Since the Target went up, they’ve built another strip mall on this road already, in between the Home Depot and Cheeseburgers In Paradise. A Radio Shack sits there, who knows what else. And of course this line of concrete shopping options will likely extend north clear up to Davidson Road, soon enough, where Trueman truly ends. In time, who knows, I can see Trueman being expanded until at least Hayden Run. As will Britton someday, too, Trueman’s vaguely parallel counterpart on the other side of the I-270 outerbelt.

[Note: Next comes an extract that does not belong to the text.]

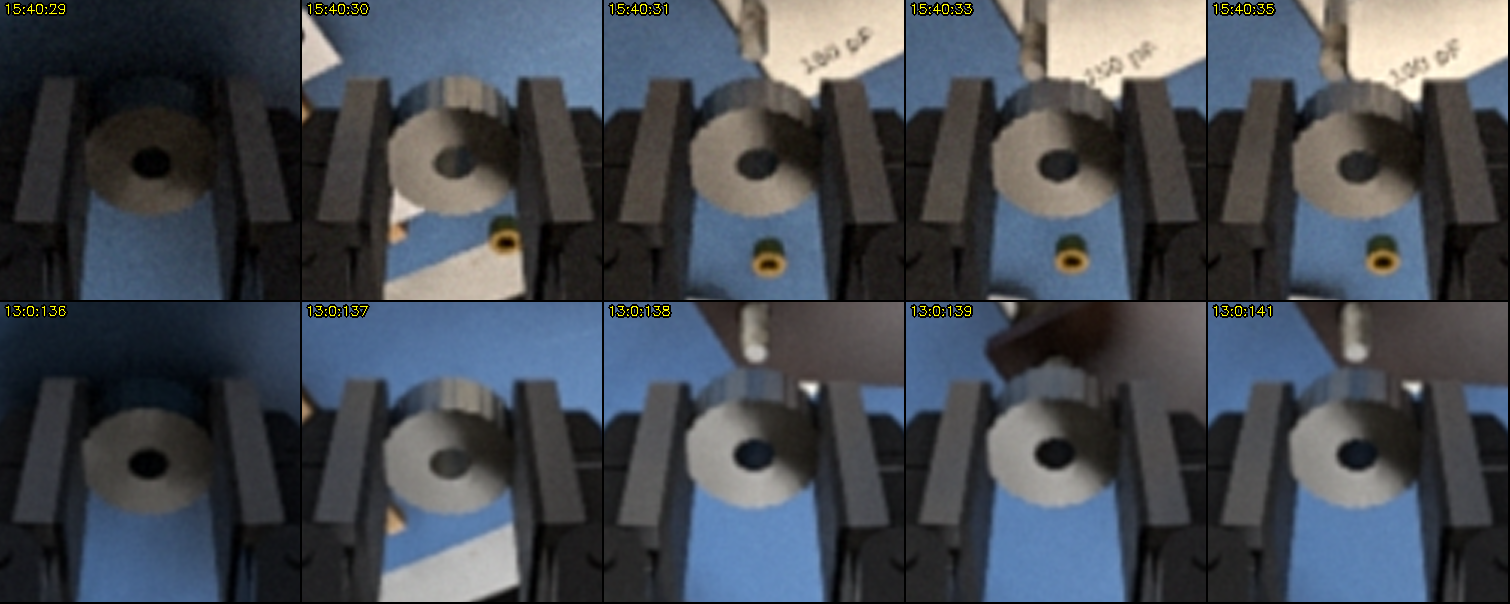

Such developments are tolerable when population and lack of space demands it. But sometimes you can’t escape feeling certain acres are bulldozed specifically because they are new, because formerly occupied plots are considered passe. Such as, one other restaurant sitting across the outerbelt, one of those carbon copy “western” steakhouses (I can’t keep them straight, can’t remember which franchises I’ve frequented and which I haven’t as they all look exactly the same), sits deserted, it has been for a couple of years now. Texas Roadhouse was lined out the building when I was dating a girl in this neck of the woods eight years ago, but at present there’s nary a soul dining there. And a Chili’s just closed at this exit as well, demolished and replaced by another goddamn CVS – a development which would otherwise be deplorable, except that I happen to kind of respect that they at least used an existing retail space rather than dropping a bomb in some field on the edge of town. All of these establishments existed along a busy corridor, Cemetery Road, which is itself an exit off of I-270, yet none of those could survive. And even so, they’re still building a bunch of new restaurants along this stretch? I guess the failure of past tenants explains why movers and shakers involved with some of these newer companies declined to take over shuttered locations, but I wonder what makes them feel so confident about their own demographic studies and carefully razed coordinates.

II.

Okay, so the above was written in either 2005 or 2006, i.e. roughly 20 years ago. But what does this area look like now? A couple of these I already know off the top of my head: Cheeseburger In Paradise? Completely toast. Radio Shack? This one is toast as well. The Home Depot, however, survives. And while the Target still looks refreshingly modern on the outside, its exterior, in an opinion probably influenced by the relative emptiness of their parking lot (even at rush hour on a Friday afternoon), makes me think that this location was never of the company’s top performing outposts.

It seemed totally apparent, when this Target was built, that the Trueman Blvd corridor would immediately blow up with all manner of retail and traffic. And while it seems this is eventually coming, it’s somewhat refreshing that it still has not done so as of this writing. As it stands, this store is in a funky, out of the way spot that is almost counterintuitive now, one that you wouldn’t just stumble upon in your travels without looking it up on a map app first.

Farther north, there are some isolated businesses here and there, and of course this TruePointe development is coming. For the time being, though, a surprising lack of development marks much of the rest – which I would not have bet any money on, twenty years after I sat out that window looking at this road.